= Lester Robert Fudge =

Canadian Cross of Valour recipient

Lester Robert Fudge CV of Burin, Newfoundland and Labrador, was awarded the Cross of Valour, Canada's highest decoration for civilian bravery on April 6, 1981. Mr. Fudge was involved in the rescue of twelve crewmen trapped aboard a Danish trawler caught in strong seas.

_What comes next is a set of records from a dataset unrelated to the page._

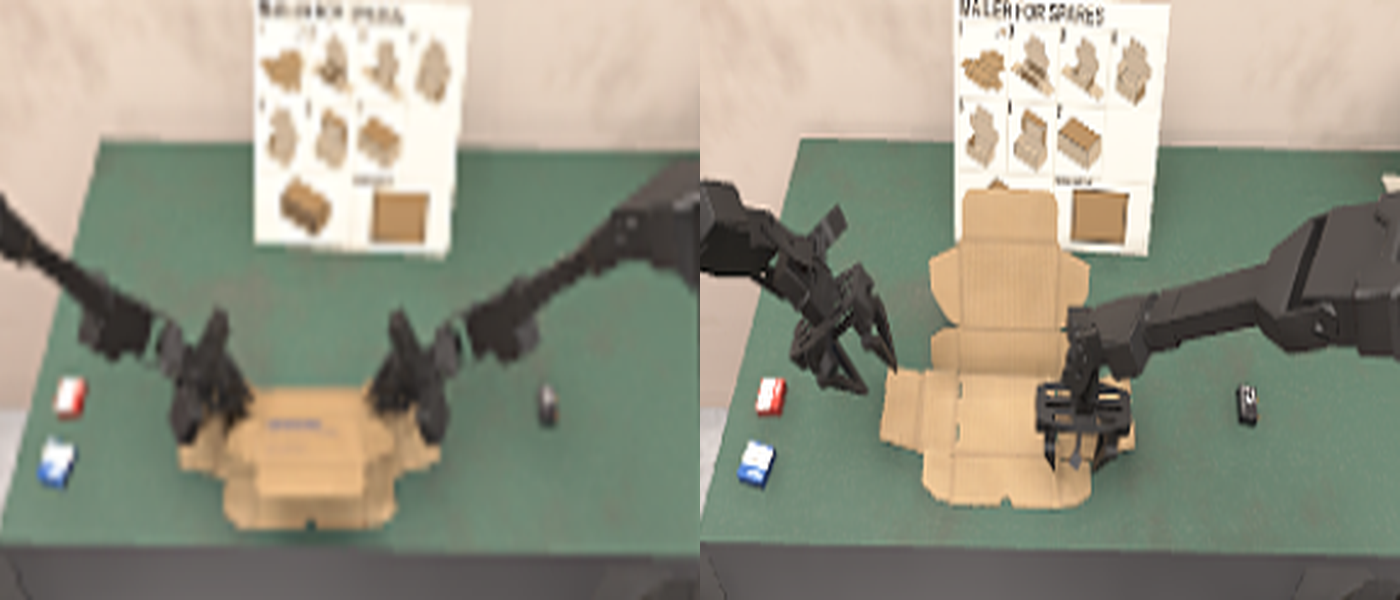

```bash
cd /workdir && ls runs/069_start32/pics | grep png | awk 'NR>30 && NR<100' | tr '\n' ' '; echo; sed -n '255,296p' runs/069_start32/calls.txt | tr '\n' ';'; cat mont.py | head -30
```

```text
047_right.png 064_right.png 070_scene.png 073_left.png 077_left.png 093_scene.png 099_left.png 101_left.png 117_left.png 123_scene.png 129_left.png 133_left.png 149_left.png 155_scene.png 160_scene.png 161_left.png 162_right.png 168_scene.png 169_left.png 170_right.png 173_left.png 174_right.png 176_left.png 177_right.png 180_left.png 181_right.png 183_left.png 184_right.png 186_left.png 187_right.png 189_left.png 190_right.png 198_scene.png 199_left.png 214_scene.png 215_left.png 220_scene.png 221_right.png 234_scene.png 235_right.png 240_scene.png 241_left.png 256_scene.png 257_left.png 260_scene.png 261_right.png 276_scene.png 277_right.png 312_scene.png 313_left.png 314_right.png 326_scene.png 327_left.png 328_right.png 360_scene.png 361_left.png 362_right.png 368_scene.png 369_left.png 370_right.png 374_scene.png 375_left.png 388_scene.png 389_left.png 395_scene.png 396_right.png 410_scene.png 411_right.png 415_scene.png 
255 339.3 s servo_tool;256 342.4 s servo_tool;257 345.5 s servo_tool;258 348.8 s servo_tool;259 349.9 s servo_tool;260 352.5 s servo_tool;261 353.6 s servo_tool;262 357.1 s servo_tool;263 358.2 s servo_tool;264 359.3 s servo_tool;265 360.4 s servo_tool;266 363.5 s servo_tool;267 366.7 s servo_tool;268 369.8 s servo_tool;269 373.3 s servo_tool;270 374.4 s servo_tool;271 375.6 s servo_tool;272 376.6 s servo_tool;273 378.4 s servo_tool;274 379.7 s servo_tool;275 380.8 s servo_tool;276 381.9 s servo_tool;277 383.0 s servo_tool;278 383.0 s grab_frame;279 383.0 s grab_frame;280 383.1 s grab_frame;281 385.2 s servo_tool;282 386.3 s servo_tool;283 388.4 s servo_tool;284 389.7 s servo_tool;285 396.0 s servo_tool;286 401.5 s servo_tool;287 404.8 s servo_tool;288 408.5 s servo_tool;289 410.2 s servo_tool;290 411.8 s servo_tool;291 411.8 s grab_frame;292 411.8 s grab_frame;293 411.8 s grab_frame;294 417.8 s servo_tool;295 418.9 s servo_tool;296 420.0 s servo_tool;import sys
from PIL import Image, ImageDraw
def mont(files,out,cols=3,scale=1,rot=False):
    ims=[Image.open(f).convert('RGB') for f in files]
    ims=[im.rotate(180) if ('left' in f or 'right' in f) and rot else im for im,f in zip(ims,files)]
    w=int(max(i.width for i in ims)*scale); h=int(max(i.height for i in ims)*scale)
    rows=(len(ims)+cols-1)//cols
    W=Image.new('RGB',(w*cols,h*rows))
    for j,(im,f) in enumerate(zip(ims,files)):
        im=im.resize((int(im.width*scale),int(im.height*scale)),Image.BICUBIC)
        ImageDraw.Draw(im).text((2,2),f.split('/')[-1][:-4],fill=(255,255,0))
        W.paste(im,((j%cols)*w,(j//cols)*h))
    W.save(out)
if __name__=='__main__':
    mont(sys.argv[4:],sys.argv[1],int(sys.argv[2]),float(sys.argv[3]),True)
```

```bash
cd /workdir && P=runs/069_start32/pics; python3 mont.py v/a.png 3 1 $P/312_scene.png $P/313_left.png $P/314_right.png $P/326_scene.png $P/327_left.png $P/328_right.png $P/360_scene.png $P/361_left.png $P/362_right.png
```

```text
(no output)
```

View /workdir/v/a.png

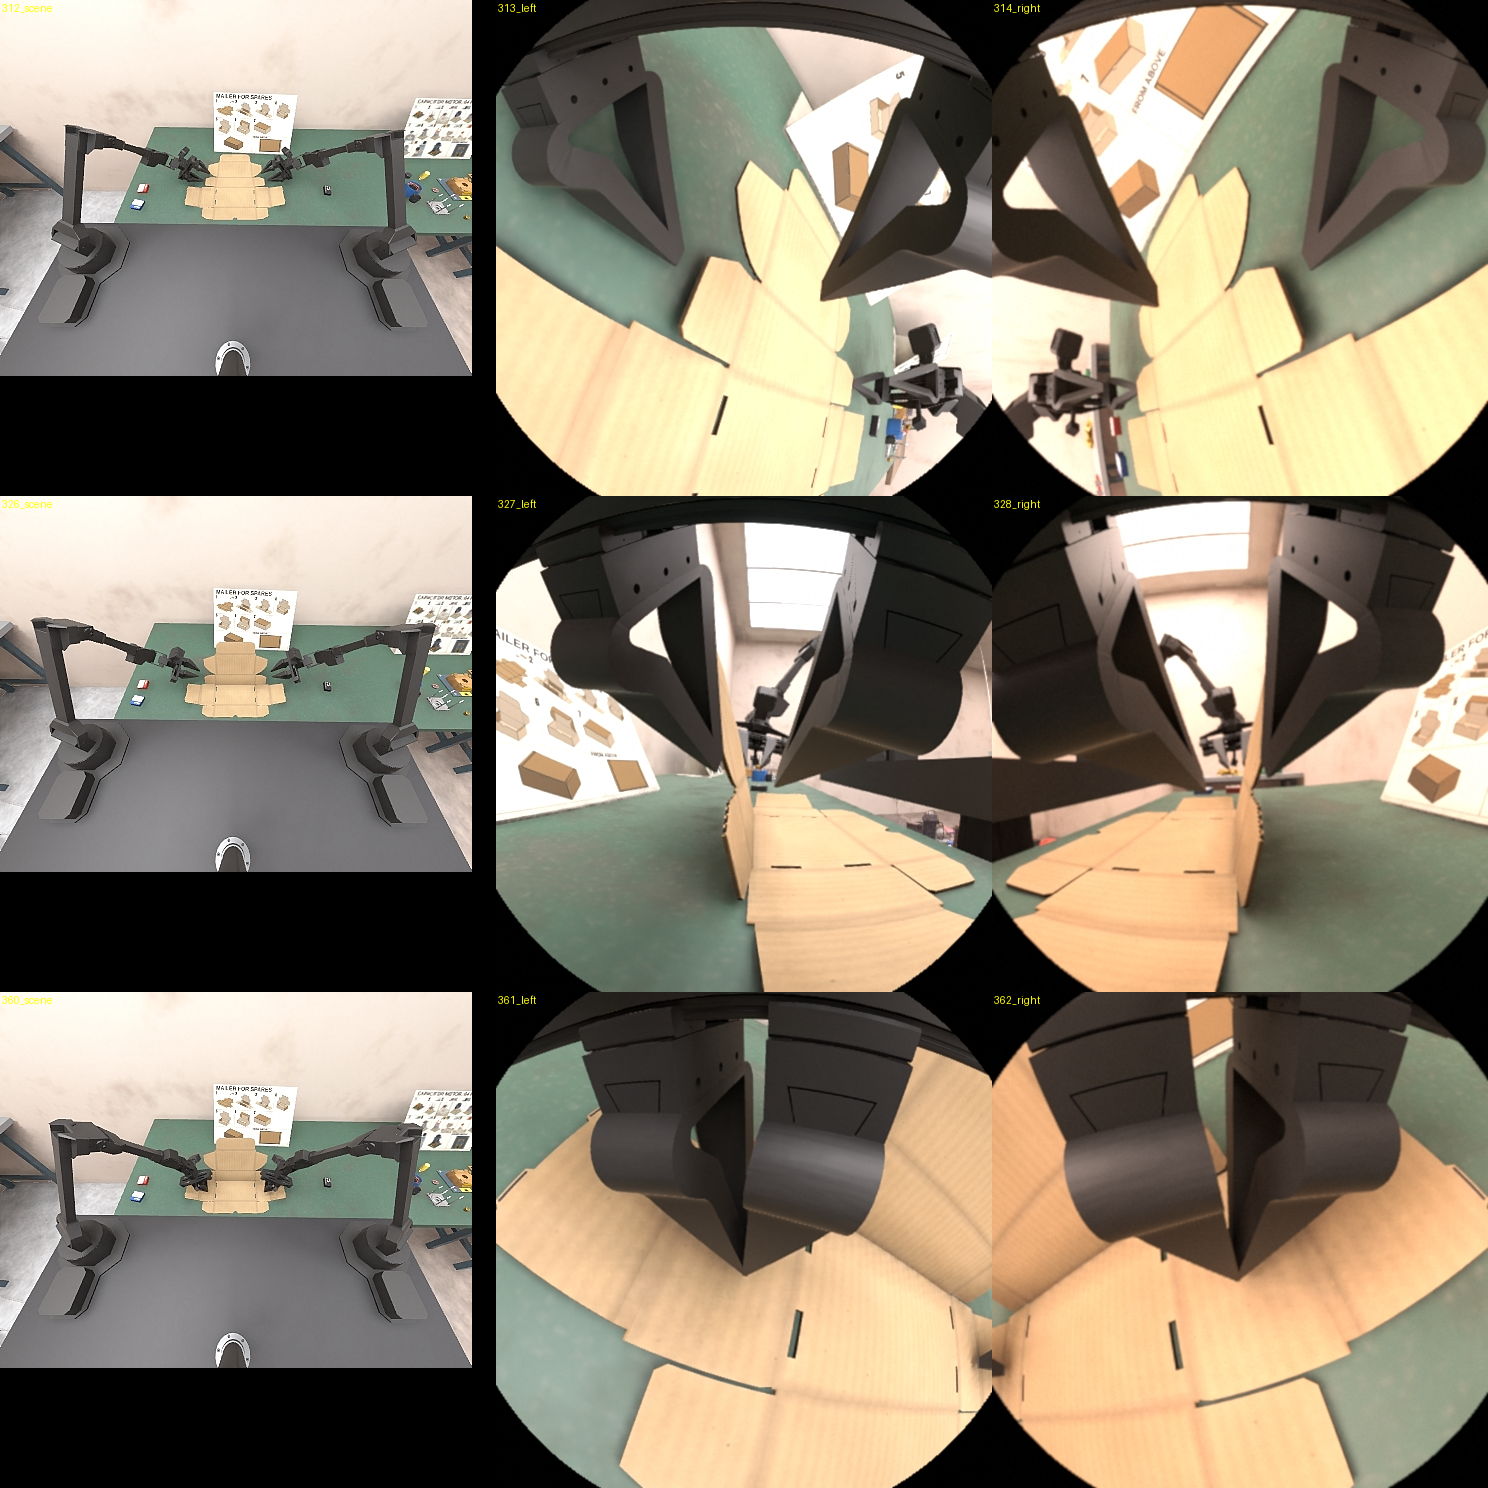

Harold Miller and Martin Sceviour, also involved in the rescue, were similarly awarded the Cross. Government House stated this was the first time the Cross had been awarded to three people simultaneously.

== Citation ==
The official citation reads:At the risk of perishing, Lester Fudge, along with Harold Miller and Martin Sceviour saved the lives of twelve crewmen trapped aboard the Danish trawler Remoy which was caught in strong seas and listing precariously some 13 kilometres out of Nain, Labrador, on 19 November 1978. Late at night, her call of distress was received in Nain and the fishing vessel Zermatt set out in the very worst of weather conditions, her progress hindered by winds of 100 kilometres per hour and freezing spray. She sailed as close as possible to the Remoy which had run aground on a sand reef, had lost her power, was heavily iced over and in imminent danger of capsizing. Messrs. Fudge, Miller and Sceviour volunteered to man a six-metre motor boat and attempt to rescue the stranded crewmen. The cold was so severe that no one could have survived even one minute if they had fallen into the sea. Progress was slow as the three men had to bail out water that the high winds and one and half metre waves pushed into their small craft. They succeeded in transferring seven men to the Zermatt and valiantly made their way a second time through slob ice and raging sea, and succeeded in getting the remaining crewmen to safety aboard the Zermatt.